Defining user interaction

During the simulation, GAML provides you the possibility to define some function the user can execute during the execution. In this chapter, we will see how to define buttons to execute action during the simulation, how to catch click event, and how to use the user control architecture.

Index

Catch Mouse Event

You can catch mouse event during the simulation using the statement event. This statement has 2 required facets:

  • name (identifier) : Specify which event do you want to trigger (among the following values : mouse_down, mouse_up, mouse_move, mouse_enter, mouse_exit or any alphanumeric symbol/key of the keyboard, such as, 'a', 'b'...).
  • action (identifier) : Specify the name of the global action to call.
event mouse_down action: my_action;

The event statement has to be defined in the experiment/output/display scope. Once the event is triggered, the global action linked will be called. The action linked cannot have arguments. To get the location of the mouse click, the #user_location can be used; to get the agents on which the mouse has clicked, you can use spatial query (e.g. my_species overlapping #user_location).

global
{
	action my_action
	{
		write "do action";
	}

}

species my_species
{
}

experiment my_experiment type: gui
{
	output
	{
		display my_display
		{
			species my_species;
			event mouse_down action: my_action;
		}
	}
}

Define User command

Anywhere in the global block, in a species or in an (GUI) experiment, user_command statements can be implemented. They can either call directly an existing action (with or without arguments) or be followed by a block that describes what to do when this command is run.
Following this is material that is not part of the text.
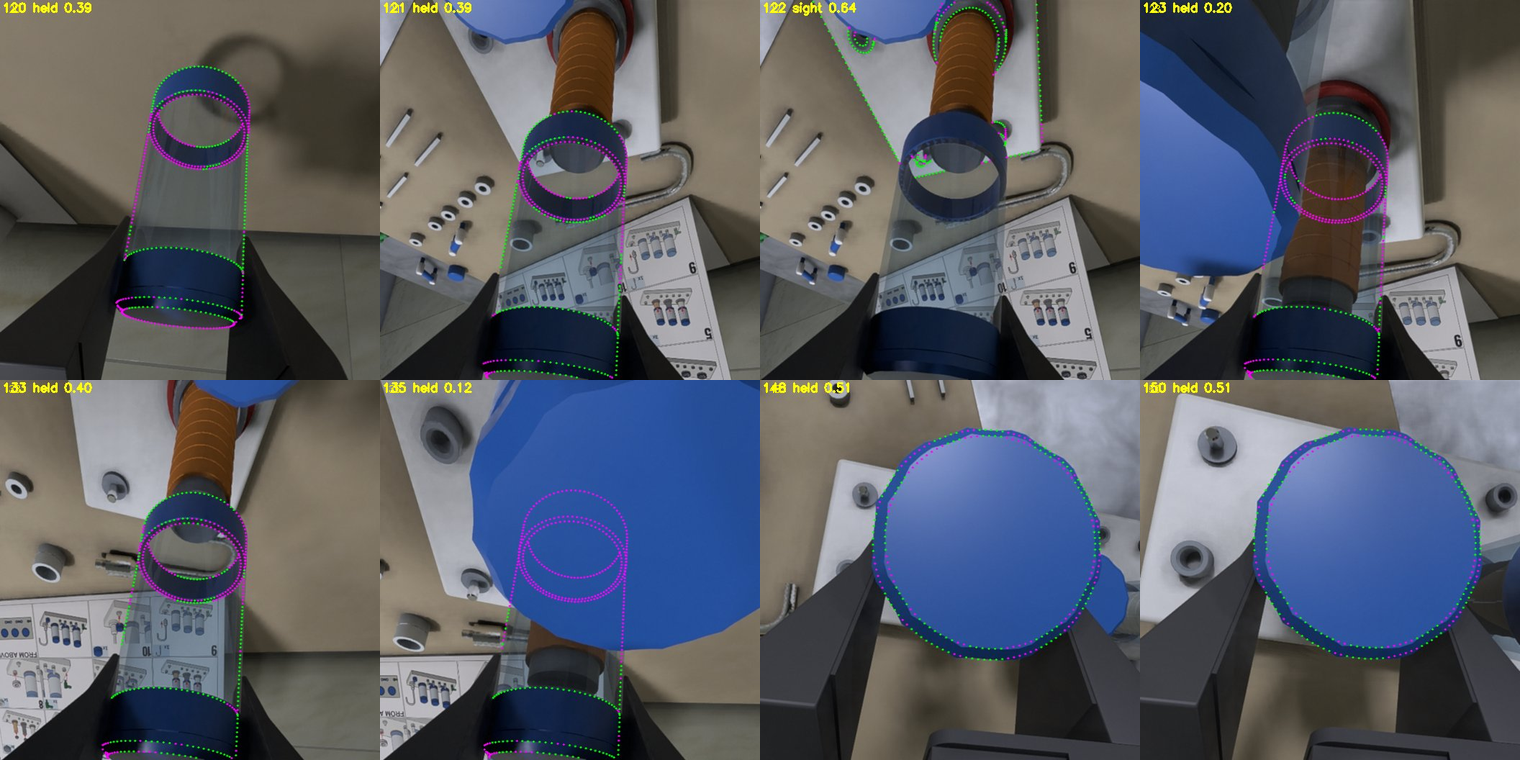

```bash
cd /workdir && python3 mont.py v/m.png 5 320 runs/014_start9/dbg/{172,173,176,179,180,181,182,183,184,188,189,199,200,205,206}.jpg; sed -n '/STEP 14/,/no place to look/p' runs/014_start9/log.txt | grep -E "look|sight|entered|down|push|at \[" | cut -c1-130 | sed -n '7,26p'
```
Their syntax can be (depending of the modeler needs) either:

user_command cmd_name action: action_without_arg_name;
//or
user_command cmd_name action: action_name with: [arg1::val1, arg2::val2];
//or
user_command cmd_name {
   // statements
}

For instance:

user_command kill_myself action: die;
//or
user_command kill_myself action: some_action with: [arg1::5, arg2::3];
//or
user_command kill_myself {
    do die;
}

Defining User command in GUI Experiment scope

The user command can be defined directly inside the GUI experiment scope. In that case, the implemented action appears as a button in the top of the parameter view.

Here is a very short code example :

model quick_user_command_model

global {
	action createAgent
	{
		create my_species;
	}
}

species my_species {
	aspect base {
		draw circle(1) color:#blue;
	}
}

experiment expe type:gui {
	user_command cmd_inside_experiment action:createAgent;
	output {
		display my_display {
			species my_species aspect:base;
		}
	}
}

And here is screenshots of the execution :

images/user_command_inside_expe.png

Defining User command in a global or regular species

The user command can also be defined inside a species scope (either global or regular one). Here is a quick example of model :

model quick_user_command_model

global {
	init {
		create my_species number:10;
	}
}

species my_species {
	user_command cmd_inside_experiment action:die;
	aspect base {
		draw circle(1) color:#blue;
	}
}

experiment expe type:gui {
	output {
		display my_display {
			species my_species aspect:base;
		}
	}
}

During the execution, you have 2 ways to access to the action:

  • When the agent is inspected, they appear as buttons above the agents' attributes

images/user_command_inside_species1.png

  • When the agent is selected by a right-click in a display, these commands appear under the usual "Inspect", "Focus" and "Highlight" commands in the pop-up menu.

images/user_command_inside_species2.png

Remark: The execution of a command obeys the following rules:

  • when the command is called from right-click pop-menu, it is executed immediately
  • when the command is called from panels, its execution is postponed until the end of the current step and then executed at that time.

user_location

In the special case when the user_command is called from the pop-up menu (from a right-click on an agent in a display), the location chosen by the user (translated into the model coordinates) is passed to the execution scope under the name user_location.

Example:

global {
   user_command "Create agents here" {
      create my_species number: 10 with: [location::user_location];
   }
}

This will allow the user to click on a display, choose the world (always present now), and select the menu item "Create agents here".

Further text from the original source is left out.